Kirchenaustritte

Austritte: In Essen gab es Ende 2018 noch 191.403 Katholiken

Auch im Stadtdekanat Essen verließen im Jahr 2018 wieder zahlreiche Katholiken die Kirche.

Auch im Stadtdekanat Essen verließen im Jahr 2018 wieder zahlreiche Katholiken die Kirche.

Foto: Ingo Wagner / dpa

Essen.  Durch Austritte, Sterbefälle und Fortzüge sank die Zahl der Katholiken in Essen 2018 um rund zwei Prozent. Taufen und Eintritte kein Ausgleich.

Genau 191.403 Katholiken zählte das Stadtdekanat Essen Ende 2018, ein Jahr zuvor waren es noch 195.217. Das geht aus der Jahresstatistik hervor, die das Bistum Essen an diesem Freitag zeitgleich mit allen deutschen Bistümern veröffentlicht. Den 1511 Austritten und 2217 Todesfällen standen 91 Ein- und Übertritte sowie 1770 Taufen gegenüber. Auch Fortzüge gehen in die Statistik ein und führen zu geringeren Katholikenzahlen in Essen, sie sind allerdings exakt nicht zu erfassen, wie Bistumssprecher Thomas Rünker erläuterte. Und bei den Todesfällen können nur diejenigen Katholiken erfasst werden, die in Essen von einem katholischen Geistlichen beerdigt werden.
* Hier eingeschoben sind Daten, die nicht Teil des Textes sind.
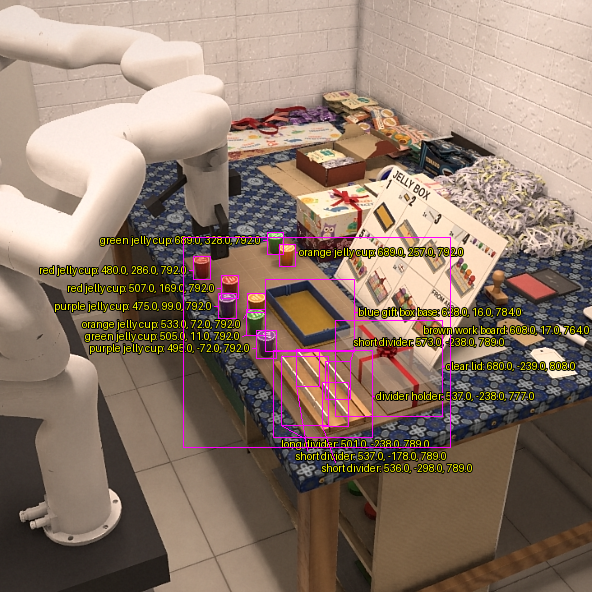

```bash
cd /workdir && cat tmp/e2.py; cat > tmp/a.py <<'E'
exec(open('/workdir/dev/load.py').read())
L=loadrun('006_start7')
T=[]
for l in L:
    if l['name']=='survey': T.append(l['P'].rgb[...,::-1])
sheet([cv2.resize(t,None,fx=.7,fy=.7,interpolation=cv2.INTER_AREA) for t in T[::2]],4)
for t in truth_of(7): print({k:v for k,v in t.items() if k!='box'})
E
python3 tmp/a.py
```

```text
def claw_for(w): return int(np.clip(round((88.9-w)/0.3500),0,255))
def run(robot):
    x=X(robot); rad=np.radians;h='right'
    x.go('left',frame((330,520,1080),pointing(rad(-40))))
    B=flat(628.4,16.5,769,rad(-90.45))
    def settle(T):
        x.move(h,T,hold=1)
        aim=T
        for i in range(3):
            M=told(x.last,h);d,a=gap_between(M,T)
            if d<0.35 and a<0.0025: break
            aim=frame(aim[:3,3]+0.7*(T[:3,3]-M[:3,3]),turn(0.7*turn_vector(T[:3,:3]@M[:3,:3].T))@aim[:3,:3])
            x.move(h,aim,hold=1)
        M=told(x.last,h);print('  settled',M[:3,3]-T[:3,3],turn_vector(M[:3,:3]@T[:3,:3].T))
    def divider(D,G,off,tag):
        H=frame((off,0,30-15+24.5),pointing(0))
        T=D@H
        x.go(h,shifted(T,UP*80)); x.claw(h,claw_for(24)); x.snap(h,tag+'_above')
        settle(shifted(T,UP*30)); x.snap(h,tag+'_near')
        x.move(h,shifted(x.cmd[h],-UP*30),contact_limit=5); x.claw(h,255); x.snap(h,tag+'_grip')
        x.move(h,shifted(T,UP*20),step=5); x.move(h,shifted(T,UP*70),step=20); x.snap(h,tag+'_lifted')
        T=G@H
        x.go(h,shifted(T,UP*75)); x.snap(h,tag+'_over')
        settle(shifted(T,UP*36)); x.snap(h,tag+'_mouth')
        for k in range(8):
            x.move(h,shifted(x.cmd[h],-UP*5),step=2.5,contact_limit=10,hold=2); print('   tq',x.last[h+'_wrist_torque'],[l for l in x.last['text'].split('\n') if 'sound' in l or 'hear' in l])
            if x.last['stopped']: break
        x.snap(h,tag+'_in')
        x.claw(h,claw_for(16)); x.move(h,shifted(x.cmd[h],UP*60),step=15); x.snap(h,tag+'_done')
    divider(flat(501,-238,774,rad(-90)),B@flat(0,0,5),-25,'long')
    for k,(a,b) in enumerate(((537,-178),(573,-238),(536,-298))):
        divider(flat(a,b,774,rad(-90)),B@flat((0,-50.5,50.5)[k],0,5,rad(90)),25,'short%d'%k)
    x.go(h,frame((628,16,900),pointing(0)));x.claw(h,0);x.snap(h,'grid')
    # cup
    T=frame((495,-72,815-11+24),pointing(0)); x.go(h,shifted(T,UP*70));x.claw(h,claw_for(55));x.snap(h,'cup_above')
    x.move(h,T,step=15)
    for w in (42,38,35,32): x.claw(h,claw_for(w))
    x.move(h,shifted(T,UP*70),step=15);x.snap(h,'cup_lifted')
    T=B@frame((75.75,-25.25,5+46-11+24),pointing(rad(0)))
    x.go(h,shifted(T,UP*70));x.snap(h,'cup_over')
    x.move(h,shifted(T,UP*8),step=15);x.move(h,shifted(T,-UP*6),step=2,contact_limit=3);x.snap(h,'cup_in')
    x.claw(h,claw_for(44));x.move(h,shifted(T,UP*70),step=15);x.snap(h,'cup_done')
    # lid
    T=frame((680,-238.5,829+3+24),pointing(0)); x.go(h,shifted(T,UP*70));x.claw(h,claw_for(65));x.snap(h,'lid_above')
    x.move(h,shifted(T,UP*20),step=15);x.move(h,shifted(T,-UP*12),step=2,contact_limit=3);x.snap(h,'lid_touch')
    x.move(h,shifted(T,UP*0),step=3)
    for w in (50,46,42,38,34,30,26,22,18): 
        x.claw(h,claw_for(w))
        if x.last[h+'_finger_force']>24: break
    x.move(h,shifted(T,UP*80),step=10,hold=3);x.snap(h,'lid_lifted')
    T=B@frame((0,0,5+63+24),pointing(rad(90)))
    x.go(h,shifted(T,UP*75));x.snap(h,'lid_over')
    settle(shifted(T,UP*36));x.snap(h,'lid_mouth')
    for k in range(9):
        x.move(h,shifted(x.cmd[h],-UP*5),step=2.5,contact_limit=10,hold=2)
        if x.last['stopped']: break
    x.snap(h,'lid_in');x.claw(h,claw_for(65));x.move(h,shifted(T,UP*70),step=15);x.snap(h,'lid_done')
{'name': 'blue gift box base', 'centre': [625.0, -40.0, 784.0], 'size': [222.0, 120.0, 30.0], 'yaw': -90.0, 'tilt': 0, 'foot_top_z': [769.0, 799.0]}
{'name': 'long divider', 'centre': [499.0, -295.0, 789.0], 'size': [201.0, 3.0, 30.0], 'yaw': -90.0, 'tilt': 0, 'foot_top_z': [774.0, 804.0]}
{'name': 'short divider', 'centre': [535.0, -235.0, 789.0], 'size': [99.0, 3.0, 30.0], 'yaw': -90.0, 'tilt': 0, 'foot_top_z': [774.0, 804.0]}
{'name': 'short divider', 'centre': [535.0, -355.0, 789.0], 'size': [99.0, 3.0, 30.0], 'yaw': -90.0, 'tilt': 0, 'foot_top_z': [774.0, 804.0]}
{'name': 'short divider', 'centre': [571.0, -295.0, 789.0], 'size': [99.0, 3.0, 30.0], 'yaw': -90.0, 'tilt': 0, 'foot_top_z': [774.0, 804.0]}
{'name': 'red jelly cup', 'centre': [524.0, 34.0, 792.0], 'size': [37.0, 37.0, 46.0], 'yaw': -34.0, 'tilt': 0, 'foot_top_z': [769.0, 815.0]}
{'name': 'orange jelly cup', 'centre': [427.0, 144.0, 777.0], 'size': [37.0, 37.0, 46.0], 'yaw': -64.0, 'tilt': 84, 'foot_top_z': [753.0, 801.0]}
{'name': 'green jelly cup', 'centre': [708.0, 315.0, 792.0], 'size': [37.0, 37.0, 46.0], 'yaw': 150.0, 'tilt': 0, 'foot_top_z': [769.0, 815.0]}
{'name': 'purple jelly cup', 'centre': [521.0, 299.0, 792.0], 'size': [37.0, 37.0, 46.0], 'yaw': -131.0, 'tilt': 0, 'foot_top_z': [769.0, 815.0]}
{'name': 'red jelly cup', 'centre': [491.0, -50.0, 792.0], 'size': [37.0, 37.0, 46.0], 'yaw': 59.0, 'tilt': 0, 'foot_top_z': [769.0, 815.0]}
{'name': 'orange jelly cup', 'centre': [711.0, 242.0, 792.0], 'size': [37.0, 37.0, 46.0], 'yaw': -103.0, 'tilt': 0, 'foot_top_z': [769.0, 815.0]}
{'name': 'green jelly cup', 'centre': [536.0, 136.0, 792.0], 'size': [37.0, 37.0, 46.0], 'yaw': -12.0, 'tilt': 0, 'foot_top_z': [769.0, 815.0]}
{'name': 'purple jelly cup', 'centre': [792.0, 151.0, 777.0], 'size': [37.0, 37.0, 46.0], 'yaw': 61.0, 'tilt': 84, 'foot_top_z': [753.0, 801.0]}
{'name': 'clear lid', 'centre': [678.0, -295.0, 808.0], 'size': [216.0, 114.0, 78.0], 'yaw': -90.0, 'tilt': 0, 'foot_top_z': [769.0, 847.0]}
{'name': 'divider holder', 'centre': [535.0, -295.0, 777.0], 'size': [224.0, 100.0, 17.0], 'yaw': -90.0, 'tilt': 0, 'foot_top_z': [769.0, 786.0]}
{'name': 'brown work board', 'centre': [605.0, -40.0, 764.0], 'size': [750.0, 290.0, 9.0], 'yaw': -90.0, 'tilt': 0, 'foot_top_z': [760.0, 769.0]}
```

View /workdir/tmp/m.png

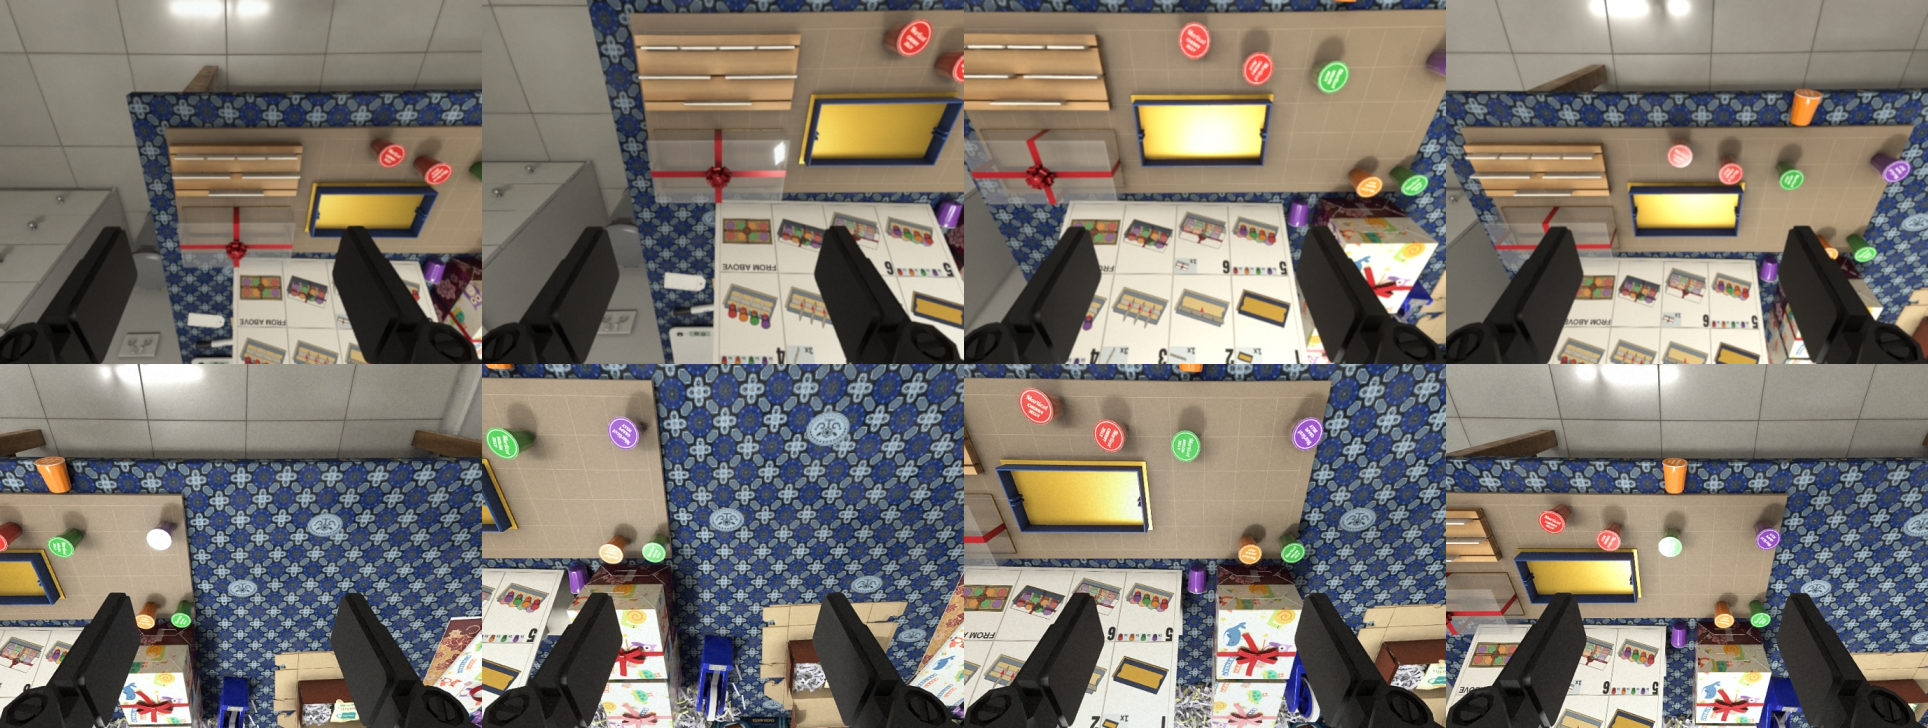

Mehr Katholiken sind weggezogen als neue hinzukamen.

Insgesamt gab es in den 42 Pfarreien des Bistums Essen zwischen Duisburg und dem märkischen Sauerland Ende 2018 noch 755.076 Mitglieder, binnen eines Jahres verabschiedeten sich damit bistumsweit 16.921 Frauen und Männer, das sind mehr als zwei Prozent. Dieser prozentual stärkste Rückgang seit 1994 ist nicht allein durch die 5526 Kirchenaustritte (1154 mehr als im Vorjahr) zu erklären. Vielmehr führen die Bistums-Statistiker als Gründe unter anderem auch eine Korrektur der Meldebestände in der Stadt Gelsenkirchen sowie deutlich mehr Verstorbene (rund 12.700) als Getaufte (5157) an und vermuten, dass in 2018 mehr Katholiken aus dem Ruhrgebiet weg- als zugezogen sind.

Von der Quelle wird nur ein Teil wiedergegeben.